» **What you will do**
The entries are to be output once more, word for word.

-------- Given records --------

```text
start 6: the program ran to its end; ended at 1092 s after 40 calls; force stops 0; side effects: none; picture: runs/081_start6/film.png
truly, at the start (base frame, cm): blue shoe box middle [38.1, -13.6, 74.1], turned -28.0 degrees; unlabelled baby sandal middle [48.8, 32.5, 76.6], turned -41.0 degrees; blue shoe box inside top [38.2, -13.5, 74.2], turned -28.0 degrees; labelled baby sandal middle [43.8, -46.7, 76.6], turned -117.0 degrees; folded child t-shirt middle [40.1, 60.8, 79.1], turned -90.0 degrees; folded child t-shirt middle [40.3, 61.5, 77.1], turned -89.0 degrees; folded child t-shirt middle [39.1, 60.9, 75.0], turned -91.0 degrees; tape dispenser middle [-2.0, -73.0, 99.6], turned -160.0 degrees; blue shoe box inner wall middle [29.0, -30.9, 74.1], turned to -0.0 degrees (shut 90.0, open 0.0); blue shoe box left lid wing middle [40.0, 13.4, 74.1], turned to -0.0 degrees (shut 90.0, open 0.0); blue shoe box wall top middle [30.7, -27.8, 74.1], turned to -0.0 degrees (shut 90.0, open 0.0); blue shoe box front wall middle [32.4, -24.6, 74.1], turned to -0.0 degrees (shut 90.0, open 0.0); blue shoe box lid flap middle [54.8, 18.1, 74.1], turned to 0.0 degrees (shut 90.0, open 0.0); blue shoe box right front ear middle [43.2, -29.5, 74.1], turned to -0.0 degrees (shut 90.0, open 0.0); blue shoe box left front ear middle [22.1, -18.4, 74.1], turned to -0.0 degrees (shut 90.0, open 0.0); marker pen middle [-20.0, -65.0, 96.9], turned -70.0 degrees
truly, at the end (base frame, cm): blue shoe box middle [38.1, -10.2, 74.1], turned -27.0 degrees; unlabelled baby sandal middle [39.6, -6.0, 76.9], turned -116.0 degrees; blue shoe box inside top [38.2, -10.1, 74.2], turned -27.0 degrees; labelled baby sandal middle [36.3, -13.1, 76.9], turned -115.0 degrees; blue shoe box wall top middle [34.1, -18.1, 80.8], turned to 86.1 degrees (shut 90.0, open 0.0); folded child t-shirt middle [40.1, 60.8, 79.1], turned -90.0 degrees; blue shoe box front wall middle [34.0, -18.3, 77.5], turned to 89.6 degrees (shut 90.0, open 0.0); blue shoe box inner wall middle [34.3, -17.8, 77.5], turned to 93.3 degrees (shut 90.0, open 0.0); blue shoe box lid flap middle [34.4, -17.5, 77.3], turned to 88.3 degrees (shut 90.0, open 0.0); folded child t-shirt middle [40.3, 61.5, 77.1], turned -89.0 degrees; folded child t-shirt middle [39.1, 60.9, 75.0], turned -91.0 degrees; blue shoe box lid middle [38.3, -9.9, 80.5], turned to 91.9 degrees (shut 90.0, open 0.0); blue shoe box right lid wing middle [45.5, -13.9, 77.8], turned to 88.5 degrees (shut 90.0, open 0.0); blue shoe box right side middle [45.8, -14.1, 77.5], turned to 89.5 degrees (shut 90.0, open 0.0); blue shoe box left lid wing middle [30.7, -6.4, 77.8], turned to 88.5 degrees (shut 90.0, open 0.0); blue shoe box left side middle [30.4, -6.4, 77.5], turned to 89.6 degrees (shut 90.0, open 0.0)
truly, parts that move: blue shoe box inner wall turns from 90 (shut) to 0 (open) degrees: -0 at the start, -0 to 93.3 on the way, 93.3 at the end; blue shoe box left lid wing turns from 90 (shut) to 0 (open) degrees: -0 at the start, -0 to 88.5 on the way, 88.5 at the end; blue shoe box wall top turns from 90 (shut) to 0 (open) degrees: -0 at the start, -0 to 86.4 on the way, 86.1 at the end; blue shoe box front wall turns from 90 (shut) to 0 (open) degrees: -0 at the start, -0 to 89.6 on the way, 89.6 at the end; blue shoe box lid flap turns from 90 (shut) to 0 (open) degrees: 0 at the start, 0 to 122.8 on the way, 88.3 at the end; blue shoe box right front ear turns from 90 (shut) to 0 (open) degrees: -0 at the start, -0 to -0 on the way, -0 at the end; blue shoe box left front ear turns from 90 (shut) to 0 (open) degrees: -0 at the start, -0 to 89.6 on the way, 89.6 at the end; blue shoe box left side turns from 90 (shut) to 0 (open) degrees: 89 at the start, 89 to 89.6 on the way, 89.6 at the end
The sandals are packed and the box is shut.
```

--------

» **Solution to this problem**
```text
start 6: the program ran to its end; ended at 1092 s after 40 calls; force stops 0; side effects: none; picture: runs/081_start6/film.png
truly, at the start (base frame, cm): blue shoe box middle [38.1, -13.6, 74.1], turned -28.0 degrees; unlabelled baby sandal middle [48.8, 32.5, 76.6], turned -41.0 degrees; blue shoe box inside top [38.2, -13.5, 74.2], turned -28.0 degrees; labelled baby sandal middle [43.8, -46.7, 76.6], turned -117.0 degrees; folded child t-shirt middle [40.1, 60.8, 79.1], turned -90.0 degrees; folded child t-shirt middle [40.3, 61.5, 77.1], turned -89.0 degrees; folded child t-shirt middle [39.1, 60.9, 75.0], turned -91.0 degrees; tape dispenser middle [-2.0, -73.0, 99.6], turned -160.0 degrees; blue shoe box inner wall middle [29.0, -30.9, 74.1], turned to -0.0 degrees (shut 90.0, open 0.0); blue shoe box left lid wing middle [40.0, 13.4, 74.1], turned to -0.0 degrees (shut 90.0, open 0.0); blue shoe box wall top middle [30.7, -27.8, 74.1], turned to -0.0 degrees (shut 90.0, open 0.0); blue shoe box front wall middle [32.4, -24.6, 74.1], turned to -0.0 degrees (shut 90.0, open 0.0); blue shoe box lid flap middle [54.8, 18.1, 74.1], turned to 0.0 degrees (shut 90.0, open 0.0); blue shoe box right front ear middle [43.2, -29.5, 74.1], turned to -0.0 degrees (shut 90.0, open 0.0); blue shoe box left front ear middle [22.1, -18.4, 74.1], turned to -0.0 degrees (shut 90.0, open 0.0); marker pen middle [-20.0, -65.0, 96.9], turned -70.0 degrees
truly, at the end (base frame, cm): blue shoe box middle [38.1, -10.2, 74.1], turned -27.0 degrees; unlabelled baby sandal middle [39.6, -6.0, 76.9], turned -116.0 degrees; blue shoe box inside top [38.2, -10.1, 74.2], turned -27.0 degrees; labelled baby sandal middle [36.3, -13.1, 76.9], turned -115.0 degrees; blue shoe box wall top middle [34.1, -18.1, 80.8], turned to 86.1 degrees (shut 90.0, open 0.0); folded child t-shirt middle [40.1, 60.8, 79.1], turned -90.0 degrees; blue shoe box front wall middle [34.0, -18.3, 77.5], turned to 89.6 degrees (shut 90.0, open 0.0); blue shoe box inner wall middle [34.3, -17.8, 77.5], turned to 93.3 degrees (shut 90.0, open 0.0); blue shoe box lid flap middle [34.4, -17.5, 77.3], turned to 88.3 degrees (shut 90.0, open 0.0); folded child t-shirt middle [40.3, 61.5, 77.1], turned -89.0 degrees; folded child t-shirt middle [39.1, 60.9, 75.0], turned -91.0 degrees; blue shoe box lid middle [38.3, -9.9, 80.5], turned to 91.9 degrees (shut 90.0, open 0.0); blue shoe box right lid wing middle [45.5, -13.9, 77.8], turned to 88.5 degrees (shut 90.0, open 0.0); blue shoe box right side middle [45.8, -14.1, 77.5], turned to 89.5 degrees (shut 90.0, open 0.0); blue shoe box left lid wing middle [30.7, -6.4, 77.8], turned to 88.5 degrees (shut 90.0, open 0.0); blue shoe box left side middle [30.4, -6.4, 77.5], turned to 89.6 degrees (shut 90.0, open 0.0)
truly, parts that move: blue shoe box inner wall turns from 90 (shut) to 0 (open) degrees: -0 at the start, -0 to 93.3 on the way, 93.3 at the end; blue shoe box left lid wing turns from 90 (shut) to 0 (open) degrees: -0 at the start, -0 to 88.5 on the way, 88.5 at the end; blue shoe box wall top turns from 90 (shut) to 0 (open) degrees: -0 at the start, -0 to 86.4 on the way, 86.1 at the end; blue shoe box front wall turns from 90 (shut) to 0 (open) degrees: -0 at the start, -0 to 89.6 on the way, 89.6 at the end; blue shoe box lid flap turns from 90 (shut) to 0 (open) degrees: 0 at the start, 0 to 122.8 on the way, 88.3 at the end; blue shoe box right front ear turns from 90 (shut) to 0 (open) degrees: -0 at the start, -0 to -0 on the way, -0 at the end; blue shoe box left front ear turns from 90 (shut) to 0 (open) degrees: -0 at the start, -0 to 89.6 on the way, 89.6 at the end; blue shoe box left side turns from 90 (shut) to 0 (open) degrees: 89 at the start, 89 to 89.6 on the way, 89.6 at the end
The sandals are packed and the box is shut.
```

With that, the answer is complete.